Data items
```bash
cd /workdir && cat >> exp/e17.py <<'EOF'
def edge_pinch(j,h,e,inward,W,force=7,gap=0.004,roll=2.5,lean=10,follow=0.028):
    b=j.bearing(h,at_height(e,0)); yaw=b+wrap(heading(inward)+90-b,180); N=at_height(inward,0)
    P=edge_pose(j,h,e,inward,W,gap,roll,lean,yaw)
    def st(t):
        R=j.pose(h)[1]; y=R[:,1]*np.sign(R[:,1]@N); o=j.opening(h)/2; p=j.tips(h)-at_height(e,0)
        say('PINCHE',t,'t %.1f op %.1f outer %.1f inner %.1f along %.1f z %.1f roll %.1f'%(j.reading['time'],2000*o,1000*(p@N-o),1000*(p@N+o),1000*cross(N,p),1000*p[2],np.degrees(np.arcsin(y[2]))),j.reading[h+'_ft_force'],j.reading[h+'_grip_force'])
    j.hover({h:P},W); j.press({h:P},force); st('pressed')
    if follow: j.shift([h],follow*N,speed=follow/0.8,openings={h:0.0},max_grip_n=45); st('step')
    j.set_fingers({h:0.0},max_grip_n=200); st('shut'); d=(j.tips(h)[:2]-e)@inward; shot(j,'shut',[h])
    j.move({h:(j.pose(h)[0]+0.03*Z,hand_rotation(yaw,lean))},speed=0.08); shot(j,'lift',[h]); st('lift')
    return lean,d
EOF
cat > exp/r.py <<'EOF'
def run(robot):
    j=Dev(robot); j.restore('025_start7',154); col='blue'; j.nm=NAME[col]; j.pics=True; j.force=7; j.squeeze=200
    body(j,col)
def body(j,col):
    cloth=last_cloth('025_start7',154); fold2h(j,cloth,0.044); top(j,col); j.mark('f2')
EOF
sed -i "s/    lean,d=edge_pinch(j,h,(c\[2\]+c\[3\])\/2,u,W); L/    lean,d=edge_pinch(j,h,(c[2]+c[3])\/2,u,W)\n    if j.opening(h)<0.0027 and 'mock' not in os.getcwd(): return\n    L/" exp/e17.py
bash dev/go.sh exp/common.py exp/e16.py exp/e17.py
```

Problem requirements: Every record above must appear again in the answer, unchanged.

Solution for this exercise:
```bash
cd /workdir && cat >> exp/e17.py <<'EOF'
def edge_pinch(j,h,e,inward,W,force=7,gap=0.004,roll=2.5,lean=10,follow=0.028):
    b=j.bearing(h,at_height(e,0)); yaw=b+wrap(heading(inward)+90-b,180); N=at_height(inward,0)
    P=edge_pose(j,h,e,inward,W,gap,roll,lean,yaw)
    def st(t):
        R=j.pose(h)[1]; y=R[:,1]*np.sign(R[:,1]@N); o=j.opening(h)/2; p=j.tips(h)-at_height(e,0)
        say('PINCHE',t,'t %.1f op %.1f outer %.1f inner %.1f along %.1f z %.1f roll %.1f'%(j.reading['time'],2000*o,1000*(p@N-o),1000*(p@N+o),1000*cross(N,p),1000*p[2],np.degrees(np.arcsin(y[2]))),j.reading[h+'_ft_force'],j.reading[h+'_grip_force'])
    j.hover({h:P},W); j.press({h:P},force); st('pressed')
    if follow: j.shift([h],follow*N,speed=follow/0.8,openings={h:0.0},max_grip_n=45); st('step')
    j.set_fingers({h:0.0},max_grip_n=200); st('shut'); d=(j.tips(h)[:2]-e)@inward; shot(j,'shut',[h])
    j.move({h:(j.pose(h)[0]+0.03*Z,hand_rotation(yaw,lean))},speed=0.08); shot(j,'lift',[h]); st('lift')
    return lean,d
EOF
cat > exp/r.py <<'EOF'
def run(robot):
    j=Dev(robot); j.restore('025_start7',154); col='blue'; j.nm=NAME[col]; j.pics=True; j.force=7; j.squeeze=200
    body(j,col)
def body(j,col):
    cloth=last_cloth('025_start7',154); fold2h(j,cloth,0.044); top(j,col); j.mark('f2')
EOF
sed -i "s/    lean,d=edge_pinch(j,h,(c\[2\]+c\[3\])\/2,u,W); L/    lean,d=edge_pinch(j,h,(c[2]+c[3])\/2,u,W)\n    if j.opening(h)<0.0027 and 'mock' not in os.getcwd(): return\n    L/" exp/e17.py
bash dev/go.sh exp/common.py exp/e16.py exp/e17.py
```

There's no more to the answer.